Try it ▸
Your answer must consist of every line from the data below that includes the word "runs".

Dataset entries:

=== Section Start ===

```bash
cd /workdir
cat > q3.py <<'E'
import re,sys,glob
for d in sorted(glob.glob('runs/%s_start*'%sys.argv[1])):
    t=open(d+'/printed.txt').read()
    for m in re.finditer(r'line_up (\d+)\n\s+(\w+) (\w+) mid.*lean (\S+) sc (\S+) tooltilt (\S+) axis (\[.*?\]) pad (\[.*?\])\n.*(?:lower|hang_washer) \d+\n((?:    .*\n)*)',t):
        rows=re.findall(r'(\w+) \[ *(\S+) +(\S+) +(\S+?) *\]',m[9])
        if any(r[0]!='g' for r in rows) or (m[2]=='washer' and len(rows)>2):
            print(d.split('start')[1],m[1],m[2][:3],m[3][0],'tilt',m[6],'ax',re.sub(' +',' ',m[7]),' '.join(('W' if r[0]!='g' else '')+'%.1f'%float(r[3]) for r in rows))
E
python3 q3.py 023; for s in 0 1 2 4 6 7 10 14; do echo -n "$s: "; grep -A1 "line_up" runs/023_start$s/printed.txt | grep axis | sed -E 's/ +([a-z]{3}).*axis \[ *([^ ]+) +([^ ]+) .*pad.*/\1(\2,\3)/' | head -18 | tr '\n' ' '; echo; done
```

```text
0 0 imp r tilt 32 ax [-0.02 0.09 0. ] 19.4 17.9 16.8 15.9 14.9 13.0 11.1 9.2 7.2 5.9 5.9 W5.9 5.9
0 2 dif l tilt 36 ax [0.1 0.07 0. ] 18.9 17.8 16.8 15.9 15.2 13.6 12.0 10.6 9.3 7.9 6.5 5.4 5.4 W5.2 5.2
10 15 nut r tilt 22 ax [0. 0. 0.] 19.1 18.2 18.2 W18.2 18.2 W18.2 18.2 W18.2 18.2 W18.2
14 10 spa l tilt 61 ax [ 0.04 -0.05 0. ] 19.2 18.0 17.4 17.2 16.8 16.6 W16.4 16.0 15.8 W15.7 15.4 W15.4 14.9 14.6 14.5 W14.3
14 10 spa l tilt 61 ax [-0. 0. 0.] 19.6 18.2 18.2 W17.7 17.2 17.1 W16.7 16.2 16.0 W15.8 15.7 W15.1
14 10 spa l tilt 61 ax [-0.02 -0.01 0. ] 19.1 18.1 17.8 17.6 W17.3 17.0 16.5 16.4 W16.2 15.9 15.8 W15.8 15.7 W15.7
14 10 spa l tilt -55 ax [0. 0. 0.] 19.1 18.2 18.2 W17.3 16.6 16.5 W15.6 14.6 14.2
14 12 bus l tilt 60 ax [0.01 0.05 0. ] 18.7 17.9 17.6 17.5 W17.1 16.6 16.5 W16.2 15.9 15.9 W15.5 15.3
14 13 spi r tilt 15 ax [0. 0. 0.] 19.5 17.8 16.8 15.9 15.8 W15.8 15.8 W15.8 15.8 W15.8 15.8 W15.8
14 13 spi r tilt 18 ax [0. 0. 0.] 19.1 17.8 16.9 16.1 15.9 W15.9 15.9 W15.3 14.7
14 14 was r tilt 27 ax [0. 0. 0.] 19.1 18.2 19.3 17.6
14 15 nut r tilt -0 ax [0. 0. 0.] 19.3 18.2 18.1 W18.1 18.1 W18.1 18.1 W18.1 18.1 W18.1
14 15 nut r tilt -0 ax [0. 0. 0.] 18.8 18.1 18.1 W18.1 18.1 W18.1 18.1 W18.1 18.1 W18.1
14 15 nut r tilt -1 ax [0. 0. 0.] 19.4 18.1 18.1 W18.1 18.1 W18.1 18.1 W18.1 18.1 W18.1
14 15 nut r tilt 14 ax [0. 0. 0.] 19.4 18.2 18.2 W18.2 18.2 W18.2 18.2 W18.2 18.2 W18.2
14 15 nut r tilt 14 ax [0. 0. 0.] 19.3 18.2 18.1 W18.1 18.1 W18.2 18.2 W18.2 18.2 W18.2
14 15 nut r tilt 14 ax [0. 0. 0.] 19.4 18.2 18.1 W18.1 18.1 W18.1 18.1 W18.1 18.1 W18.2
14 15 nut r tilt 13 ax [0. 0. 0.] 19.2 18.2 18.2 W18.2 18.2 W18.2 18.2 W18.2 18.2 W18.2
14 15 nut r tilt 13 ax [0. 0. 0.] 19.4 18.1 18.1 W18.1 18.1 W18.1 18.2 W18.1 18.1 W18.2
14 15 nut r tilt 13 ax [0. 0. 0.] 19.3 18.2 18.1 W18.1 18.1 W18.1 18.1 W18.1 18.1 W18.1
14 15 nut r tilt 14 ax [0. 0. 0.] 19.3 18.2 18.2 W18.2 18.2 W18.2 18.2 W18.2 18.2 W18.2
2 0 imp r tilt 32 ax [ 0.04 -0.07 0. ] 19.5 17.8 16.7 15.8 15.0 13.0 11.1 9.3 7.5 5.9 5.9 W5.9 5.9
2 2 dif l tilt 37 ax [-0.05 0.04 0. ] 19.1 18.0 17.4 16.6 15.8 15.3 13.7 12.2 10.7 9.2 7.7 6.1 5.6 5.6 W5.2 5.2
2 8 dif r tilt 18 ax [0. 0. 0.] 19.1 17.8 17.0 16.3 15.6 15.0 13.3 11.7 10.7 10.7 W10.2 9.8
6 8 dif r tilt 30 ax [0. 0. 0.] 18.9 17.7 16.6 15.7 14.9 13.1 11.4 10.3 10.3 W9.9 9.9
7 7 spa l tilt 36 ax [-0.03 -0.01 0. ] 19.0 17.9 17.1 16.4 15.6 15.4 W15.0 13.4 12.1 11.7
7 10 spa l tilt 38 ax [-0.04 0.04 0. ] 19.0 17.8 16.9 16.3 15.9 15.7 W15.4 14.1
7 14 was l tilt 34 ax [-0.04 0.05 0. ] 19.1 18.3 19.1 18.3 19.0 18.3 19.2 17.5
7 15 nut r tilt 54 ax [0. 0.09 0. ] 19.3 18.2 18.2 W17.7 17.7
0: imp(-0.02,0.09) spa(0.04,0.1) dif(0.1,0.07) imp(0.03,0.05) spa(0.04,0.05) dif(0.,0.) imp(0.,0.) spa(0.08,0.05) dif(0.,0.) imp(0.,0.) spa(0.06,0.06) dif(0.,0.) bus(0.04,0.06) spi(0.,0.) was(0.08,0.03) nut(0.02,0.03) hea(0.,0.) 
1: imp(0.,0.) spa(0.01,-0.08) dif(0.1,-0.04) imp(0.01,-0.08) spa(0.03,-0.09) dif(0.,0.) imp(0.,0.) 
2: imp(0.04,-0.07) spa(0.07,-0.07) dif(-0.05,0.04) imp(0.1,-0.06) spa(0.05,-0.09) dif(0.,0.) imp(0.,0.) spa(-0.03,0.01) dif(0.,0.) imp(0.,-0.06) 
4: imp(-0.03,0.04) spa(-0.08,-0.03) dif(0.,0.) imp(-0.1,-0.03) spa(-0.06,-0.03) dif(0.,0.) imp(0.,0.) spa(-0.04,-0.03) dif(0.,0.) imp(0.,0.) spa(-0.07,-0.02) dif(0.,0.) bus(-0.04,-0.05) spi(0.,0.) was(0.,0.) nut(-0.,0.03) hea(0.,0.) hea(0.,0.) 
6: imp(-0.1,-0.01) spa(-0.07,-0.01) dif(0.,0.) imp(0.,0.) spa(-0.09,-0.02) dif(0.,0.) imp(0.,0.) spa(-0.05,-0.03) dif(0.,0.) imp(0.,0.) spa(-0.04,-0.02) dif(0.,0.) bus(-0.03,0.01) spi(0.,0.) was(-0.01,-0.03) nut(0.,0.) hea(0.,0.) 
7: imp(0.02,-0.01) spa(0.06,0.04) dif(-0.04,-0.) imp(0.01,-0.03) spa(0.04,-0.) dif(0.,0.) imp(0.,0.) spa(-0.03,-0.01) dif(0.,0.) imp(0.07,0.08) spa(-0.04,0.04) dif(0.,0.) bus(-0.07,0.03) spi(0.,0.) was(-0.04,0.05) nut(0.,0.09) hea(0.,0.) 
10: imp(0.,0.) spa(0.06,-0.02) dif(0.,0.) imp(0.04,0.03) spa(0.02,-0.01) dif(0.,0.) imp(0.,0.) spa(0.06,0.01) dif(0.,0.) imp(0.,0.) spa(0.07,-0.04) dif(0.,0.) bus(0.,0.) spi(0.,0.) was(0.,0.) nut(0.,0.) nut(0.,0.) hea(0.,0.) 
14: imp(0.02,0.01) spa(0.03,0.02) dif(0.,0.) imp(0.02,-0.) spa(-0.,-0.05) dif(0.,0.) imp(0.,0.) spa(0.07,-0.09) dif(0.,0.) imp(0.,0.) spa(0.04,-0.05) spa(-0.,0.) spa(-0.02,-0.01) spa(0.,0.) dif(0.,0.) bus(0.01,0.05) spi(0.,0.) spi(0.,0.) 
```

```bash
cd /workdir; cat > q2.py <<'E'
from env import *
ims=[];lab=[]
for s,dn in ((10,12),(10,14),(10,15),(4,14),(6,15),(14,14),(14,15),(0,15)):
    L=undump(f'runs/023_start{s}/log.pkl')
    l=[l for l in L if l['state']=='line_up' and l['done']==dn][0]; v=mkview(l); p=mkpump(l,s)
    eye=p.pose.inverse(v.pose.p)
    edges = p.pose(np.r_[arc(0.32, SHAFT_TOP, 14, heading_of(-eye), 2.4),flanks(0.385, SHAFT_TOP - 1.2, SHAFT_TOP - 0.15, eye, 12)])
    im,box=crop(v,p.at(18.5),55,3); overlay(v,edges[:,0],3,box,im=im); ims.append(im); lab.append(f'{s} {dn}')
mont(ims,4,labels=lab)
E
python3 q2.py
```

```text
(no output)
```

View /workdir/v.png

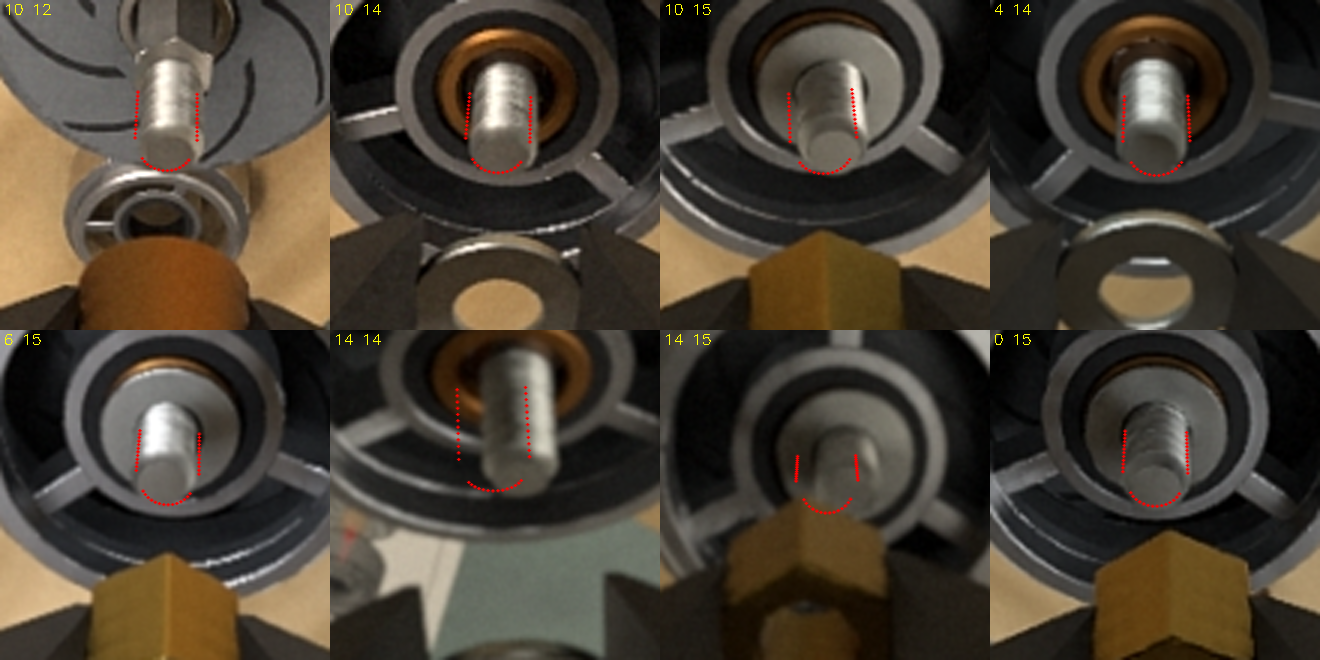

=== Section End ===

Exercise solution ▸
for d in sorted(glob.glob('runs/%s_start*'%sys.argv[1])):
python3 q3.py 023; for s in 0 1 2 4 6 7 10 14; do echo -n "$s: "; grep -A1 "line_up" runs/023_start$s/printed.txt | grep axis | sed -E 's/ +([a-z]{3}).*axis \[ *([^ ]+) +([^ ]+) .*pad.*/\1(\2,\3)/' | head -18 | tr '\n' ' '; echo; done
    L=undump(f'runs/023_start{s}/log.pkl')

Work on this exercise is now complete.